Now when Thor heard how he had been tricked, he grasped his hammer with intent to dash both the giant and his city in pieces. But when he looked for them, both had disappeared, and he found himself standing with his companions in the midst of a large plain, on which was no sign of habitation.
Then he knew that the power of the Giant folk would not yield to force, and thinking of their strange adventures Thor and his companions returned to Asgard.
CHAPTER X
How Thor's Hammer was Lost and Found
_This is the tale the Northmen tell of how Thor's Hammer was lost and found._
Most precious in the eyes of Thor was his magic hammer, Miolnir, of which even the mighty Frost Giants stood in dread.
Always he laid it by his side when he went to rest, and always it was the first thing for which his hand was outstretched when he awoke.
Judge then of his horror and dismay when, on opening his eyes one morning, the hammer was nowhere to be seen.
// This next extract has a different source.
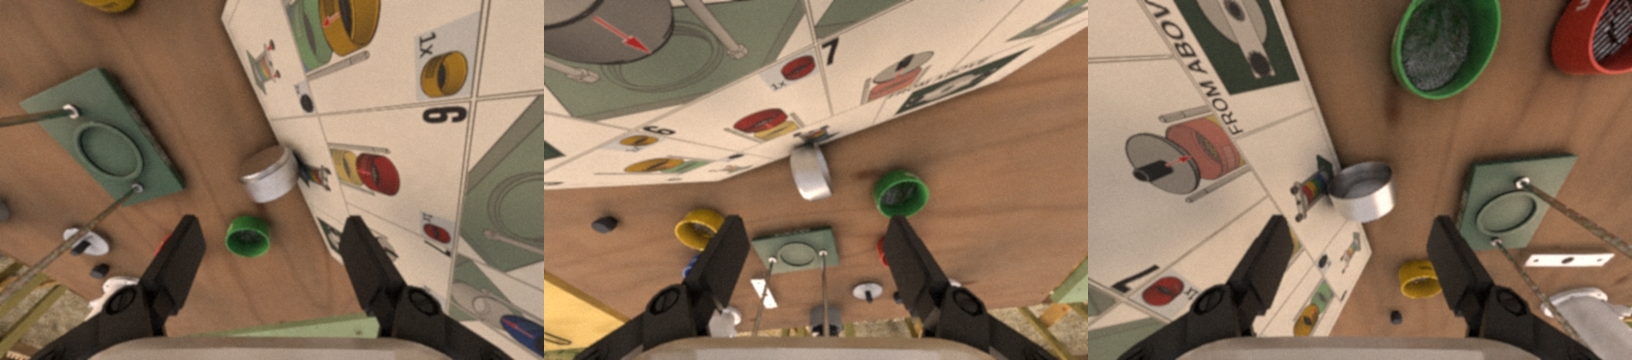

Starting up with a roar of rage, Thor commenced to search everywhere for the missing weapon. Up and down his wonderful palace, built of the thunder clouds, he tramped, with a noise that shook the whole city of Asgard. But the hammer was not to be found.
Then he called upon golden-haired Sif, his wife, and bade her help in the search; and still the hammer was nowhere to be seen. It was clear that someone must have stolen it, and, when he realised this, Thor's wrath broke all bounds. His bristling red hair and beard stood up on end, and from them flew a whole volley of fiery sparks.
Presently, as the angry Asa was shaking the palace with his thunderous voice, Red Loki came along to inquire into the trouble. He was not likely to sympathise with Thor, but, always brimful of curiosity, he loved to have a part in everything that happened.
"What's the matter, Asa Thor?" said he; and Thor replied, lowering his voice as he spoke, for he did not want his loss to be too widely known:
"Now listen to what I tell thee, Loki--'tis a thing which is known neither on earth below nor in heaven above. My hammer's gone."
This news was most interesting to Loki, who had long owed Thor a grudge, which he was afraid to pay openly. "Ho, ho!" said he. "Then shall we soon have the giants turning us out of Asgard, brother Thor."
"Not if you use your wits as you know how," growled Thor, still in a very bad temper. "Come, you call yourself a clever fellow. Find out for me who has robbed me of my thunderbolt, my hammer, my Miolnir."
Then Loki gave a grin and a wink, and promised to do what he could--not because he cared for Thor, but because he loved to be of importance, and was, moreover, really frightened as to what might happen to Asgard if the magic hammer was not at hand.
It was not long before he noticed that an extraordinary kind of tempest was raging in the regions below--not an orderly kind of tempest, with first some thunder, and then some rain, and then a gust of wind or two, such as Thor was wont to arrange, but a mixture of hail and wind and thunder and lightning and rain and snow, all raging together in a tremendous muddle, so that the earth folk thought the end of the world was come.
This gave Loki a hint, and he began to peer about between the clouds, until at length he saw that the trouble was coming from a certain hill which stood in the centre of Giantland.
Now on the top of this hill lived a certain Thrym, prince of the Frost Giants, who for a long time past had been very envious of the might of Thor. He had, indeed, done his best to imitate him as far as he could, and had managed to get up a very good imitation of lightning and hail and rain; but he had not been able to manage the thunderbolts, for they could only be made by means of Thor's hammer, Miolnir.
All this was well known to Red Loki, and he was therefore not at all surprised to find that, somehow or other, Thrym must have got hold of the magic weapon; for here were thunderbolts cras.h.i.+ng about the earth and sky at a terrible rate.
When informed of the discovery, Thor flew into a still more tremendous rage, and wanted to rush off at once to try conclusions with the giant. But Loki, who loved rather to get a thing by trickery and deceit, persuaded him that violence would never do.